Like most people, my own path to hell or wherever I end up is paved with good intentions, but seeing as how we only have three months to live I am going to bare my soul to you, but please, keep it to yourself OK?
Heavy stuff first and lighter as we go, this is personal stuff. First the background: In August of the year 2000 life was was going preeety well for me. I had a beautiful 3 year old daughter, and a gorgeous Latina wife who was seven months pregnant with our son. I was something of a fitness freak at the time, working out and running for several miles three or four times a week. I was 34 and in the physical condition of my life and I felt invincible. Little did I know that in less than six weeks I would be so ill I would have to crawl to the bathroom because I barely had the strength to stand.
In mid August after a session at the gym I visited my sister Tracey at her house at the same time as her boyfriend was visiting. He had a dreadful hacking cough which I caught with dire consequences. The cough turned into a heavy streptococcal infection for which I had to take antibiotics. This is where it all went horribly wrong, I got over the infection in around three weeks but developed a small rash on my right hand.

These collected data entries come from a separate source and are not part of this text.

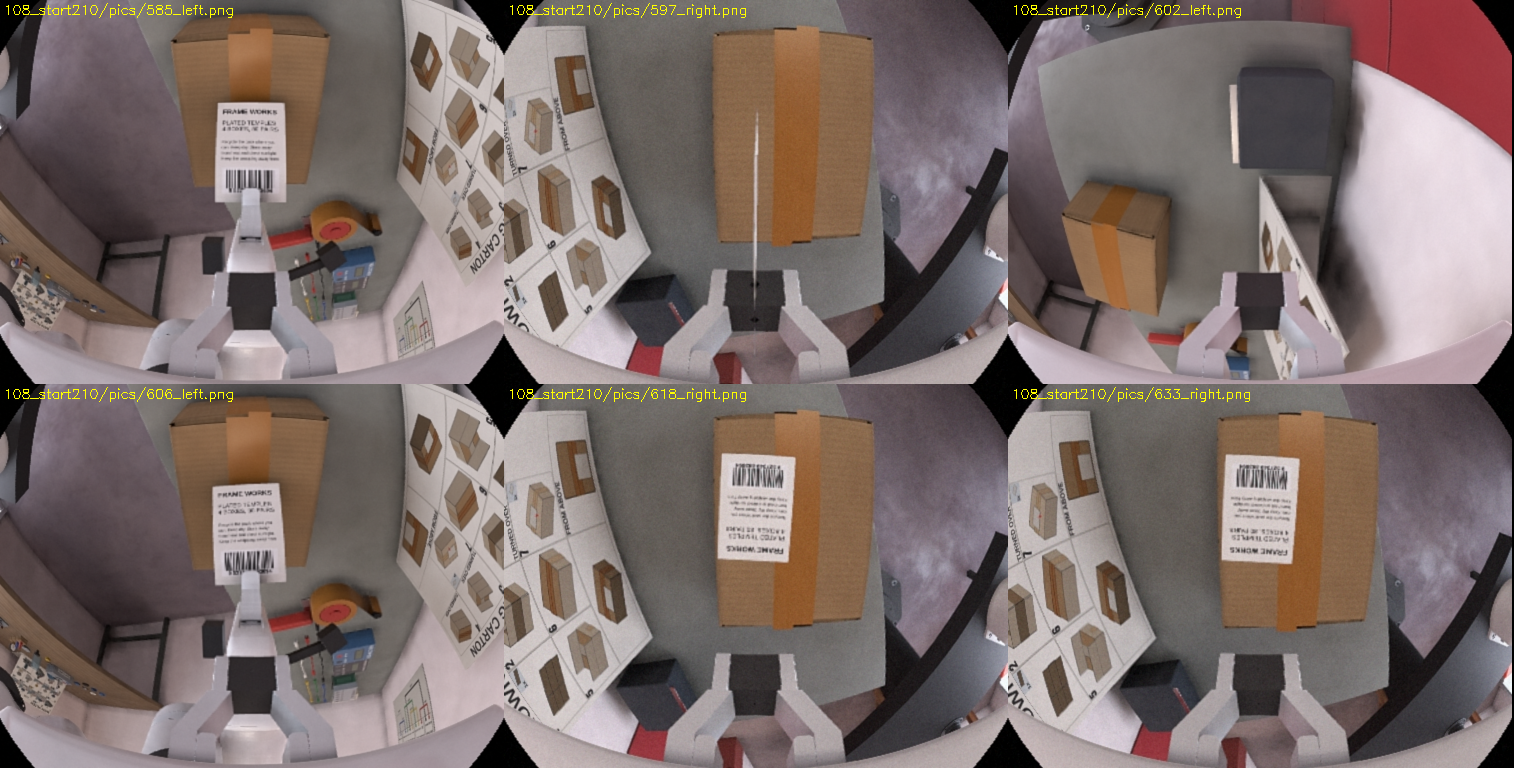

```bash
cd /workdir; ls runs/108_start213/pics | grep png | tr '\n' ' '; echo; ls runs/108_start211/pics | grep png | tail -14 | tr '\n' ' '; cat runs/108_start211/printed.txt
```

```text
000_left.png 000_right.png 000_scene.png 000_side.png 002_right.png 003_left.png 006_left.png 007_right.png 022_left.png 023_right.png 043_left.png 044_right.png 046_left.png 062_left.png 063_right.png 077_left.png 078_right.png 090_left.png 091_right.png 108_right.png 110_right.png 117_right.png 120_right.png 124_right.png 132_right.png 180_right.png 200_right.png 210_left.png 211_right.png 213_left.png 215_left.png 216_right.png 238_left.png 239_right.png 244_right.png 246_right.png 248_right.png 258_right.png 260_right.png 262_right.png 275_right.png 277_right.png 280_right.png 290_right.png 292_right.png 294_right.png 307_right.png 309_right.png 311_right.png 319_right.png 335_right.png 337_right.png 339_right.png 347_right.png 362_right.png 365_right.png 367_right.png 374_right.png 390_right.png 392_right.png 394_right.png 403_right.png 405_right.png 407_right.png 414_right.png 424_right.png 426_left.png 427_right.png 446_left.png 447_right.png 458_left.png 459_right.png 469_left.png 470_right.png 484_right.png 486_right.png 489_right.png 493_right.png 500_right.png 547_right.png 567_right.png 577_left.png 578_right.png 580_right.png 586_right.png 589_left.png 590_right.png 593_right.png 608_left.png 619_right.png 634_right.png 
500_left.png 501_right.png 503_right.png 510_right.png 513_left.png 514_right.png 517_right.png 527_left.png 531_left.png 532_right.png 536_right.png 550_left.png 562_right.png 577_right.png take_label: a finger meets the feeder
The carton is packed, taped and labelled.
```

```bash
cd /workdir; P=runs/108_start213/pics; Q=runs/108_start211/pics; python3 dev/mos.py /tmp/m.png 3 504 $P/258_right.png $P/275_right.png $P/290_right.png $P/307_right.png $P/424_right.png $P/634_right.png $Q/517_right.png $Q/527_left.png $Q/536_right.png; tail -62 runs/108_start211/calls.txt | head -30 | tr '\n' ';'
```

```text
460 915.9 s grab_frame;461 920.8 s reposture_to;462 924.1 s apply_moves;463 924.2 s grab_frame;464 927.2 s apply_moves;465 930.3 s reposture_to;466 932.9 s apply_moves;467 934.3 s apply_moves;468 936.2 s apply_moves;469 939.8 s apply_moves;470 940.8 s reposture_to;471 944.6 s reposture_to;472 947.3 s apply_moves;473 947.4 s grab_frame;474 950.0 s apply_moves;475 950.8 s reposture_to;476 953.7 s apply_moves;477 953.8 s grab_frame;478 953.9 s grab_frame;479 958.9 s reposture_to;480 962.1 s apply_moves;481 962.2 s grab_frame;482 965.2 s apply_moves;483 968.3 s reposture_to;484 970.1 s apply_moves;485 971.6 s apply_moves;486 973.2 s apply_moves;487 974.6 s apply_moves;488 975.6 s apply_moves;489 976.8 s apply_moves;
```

towards the end of September it was still there and I sought medical advice as I was feeling fatigued. The doctor referred me to a skin specialist and I went home to await the appointment and to continue the preparations for the birth at home of our son.
My Mother-In-Law arrived from South America to help with things which was a big help because I was going down hill fast. By the time my son was born on 16th October it was clear that something was seriously wrong with me. As I held my new born son in my arms my body was shaking with the effort and exertion of carrying his 9 pound weight. I passed my son to Zoila (my Mother-In-Law) and looked at my arm where my son’s head had been moments before. There was a round, head shaped patch of blood on my arm where the blood vessels under the skin had ruptured from the weight of his head.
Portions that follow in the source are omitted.